BBMB Research Seminars

March 22

Sladjana Prisic
Department of Biochemistry, Biophysics, and Molecular Biology
Iowa State University
Copalyl diphosphate synthase (CPS) - a model class II diterpene cyclase
1414 Molecular Biology Buidling
4:10 p.m.


Terpene synthases or cyclases are intriguing group of enzymes that conduct cyclization of simple linear substrates utilizing two basic mechanisms – ionization initiated (class I) and protonation initiated (class II) reaction. The core carbon backbone is further decorated by various functional groups giving around 50,000 known terpenoid structures and creating a significant pool of physiologically relevant and pharmaceutically interesting compounds.

Biosynthesis of labdane-related diterpenes (which contains more than 5,000 members) from the common precursor geranylgeranyl pyrophosphate (GGPP) is initiated by a poorly understood protonation of an olefin and subsequent cyclization, known as class II mechanism. We chose copalyl diphosphate synthase (CPS), the enzyme that catalyses committed step in gibberellin and phytoalexin biosynthesis, as a model system for class II diterpene cyclization. We cloned and functionally expressed CPS enzymes from Arabidopsis, rice, and corn. Various biochemical and molecular biology techniques were used to determine their function and biochemical characteristics, including the expression patterns and product specificity, as well as stabilization for in vitro studies. Additionally, we conducted more detailed biochemical analysis of Arabidopsis CPS (AtCPS) to optimize the enzymatic assay and discovered a novel intra-steric regulation by Mg2+ in synergism with GGPP that may be involved in control of gibberellin biosynthesis. Getting further into the underlying mechanism, we used mutagenesis, inhibitors, and substrate analogues that helped us identify residues essential for catalysis and metal cofactor binding. Specifically, an epoxy analog of GGPP was coupled to site-directed mutagenesis to provide evidence that the DXDD motif, with the assistance of conserved His331, in class II diterpene cyclases is involved in C=C double bond protonation, similar to the role of the DXDD motif found in the otherwise unrelated triterpene cyclases. We also showed that the conserved DXDD motif in AtCPS is a potential inhibitory binding site for Mg2+ and GGPP. Finally, we conducted domain-swapping experiments of class I and class II diterpene cyclases (i.e. kaurene synthase and copalyl synthase), as well as CPSs from rice with different product stereochemistry (OsCPS2ent and OsCPS4syn), in order to identify structural requirements for class II catalysis.
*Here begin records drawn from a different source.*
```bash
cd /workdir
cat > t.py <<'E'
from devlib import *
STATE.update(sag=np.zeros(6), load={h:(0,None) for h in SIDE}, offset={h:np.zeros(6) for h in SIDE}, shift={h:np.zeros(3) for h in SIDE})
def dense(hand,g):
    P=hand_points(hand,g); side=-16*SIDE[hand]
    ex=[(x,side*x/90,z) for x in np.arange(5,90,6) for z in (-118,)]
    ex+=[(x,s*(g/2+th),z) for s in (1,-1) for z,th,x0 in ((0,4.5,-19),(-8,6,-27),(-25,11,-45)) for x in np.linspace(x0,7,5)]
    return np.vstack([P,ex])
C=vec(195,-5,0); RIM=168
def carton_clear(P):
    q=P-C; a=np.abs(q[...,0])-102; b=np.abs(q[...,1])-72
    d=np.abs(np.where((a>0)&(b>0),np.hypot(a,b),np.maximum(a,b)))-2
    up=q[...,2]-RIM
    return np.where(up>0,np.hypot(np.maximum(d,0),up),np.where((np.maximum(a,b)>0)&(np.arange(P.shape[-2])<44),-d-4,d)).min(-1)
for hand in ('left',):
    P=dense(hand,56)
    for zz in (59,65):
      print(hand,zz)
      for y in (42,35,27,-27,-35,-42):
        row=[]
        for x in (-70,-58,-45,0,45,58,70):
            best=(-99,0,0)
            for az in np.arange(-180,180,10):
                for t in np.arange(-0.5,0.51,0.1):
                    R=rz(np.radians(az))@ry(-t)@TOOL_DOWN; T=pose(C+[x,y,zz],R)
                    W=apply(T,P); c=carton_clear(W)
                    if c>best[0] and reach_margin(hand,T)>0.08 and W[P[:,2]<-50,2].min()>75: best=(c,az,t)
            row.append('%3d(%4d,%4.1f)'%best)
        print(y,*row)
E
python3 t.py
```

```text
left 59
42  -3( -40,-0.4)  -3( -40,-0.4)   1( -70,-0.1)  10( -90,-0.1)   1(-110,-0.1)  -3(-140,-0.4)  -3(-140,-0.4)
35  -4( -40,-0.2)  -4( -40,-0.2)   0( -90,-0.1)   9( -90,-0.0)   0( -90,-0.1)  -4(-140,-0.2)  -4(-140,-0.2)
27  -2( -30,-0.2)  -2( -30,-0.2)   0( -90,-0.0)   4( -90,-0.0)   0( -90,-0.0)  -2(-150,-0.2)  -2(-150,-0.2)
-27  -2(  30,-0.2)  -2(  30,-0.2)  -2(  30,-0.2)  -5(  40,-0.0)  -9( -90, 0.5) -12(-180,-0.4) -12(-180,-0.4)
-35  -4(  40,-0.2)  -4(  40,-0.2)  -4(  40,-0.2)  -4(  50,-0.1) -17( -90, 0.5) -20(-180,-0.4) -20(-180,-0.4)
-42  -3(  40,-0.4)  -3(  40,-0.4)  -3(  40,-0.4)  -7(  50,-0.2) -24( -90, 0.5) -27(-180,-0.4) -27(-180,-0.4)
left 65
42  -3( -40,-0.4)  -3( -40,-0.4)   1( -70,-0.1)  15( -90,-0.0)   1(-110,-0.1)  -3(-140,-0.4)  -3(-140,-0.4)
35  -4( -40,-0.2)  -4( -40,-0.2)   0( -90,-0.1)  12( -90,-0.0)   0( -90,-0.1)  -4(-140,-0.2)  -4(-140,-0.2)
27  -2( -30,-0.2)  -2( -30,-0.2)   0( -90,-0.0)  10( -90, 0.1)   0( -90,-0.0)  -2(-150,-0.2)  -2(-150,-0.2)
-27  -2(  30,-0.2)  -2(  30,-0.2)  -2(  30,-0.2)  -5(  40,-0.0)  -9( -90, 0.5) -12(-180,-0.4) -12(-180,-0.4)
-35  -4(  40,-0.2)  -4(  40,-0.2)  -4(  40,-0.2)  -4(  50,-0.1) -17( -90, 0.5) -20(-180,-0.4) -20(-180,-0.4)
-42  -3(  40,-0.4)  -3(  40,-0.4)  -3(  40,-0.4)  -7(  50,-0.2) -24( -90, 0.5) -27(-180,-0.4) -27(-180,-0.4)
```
In conclusion, our findings created a strong basis for further mechanistic and structural studies of the significant class II terpene synthases that is the first and the most important step towards understanding of terpene, especially labdane biosynthesis. In addition, by resolving class II terpene cyclase mechanism, we are creating a powerful tool to engineer synthesis of many pharmaceutically interesting compounds in the future.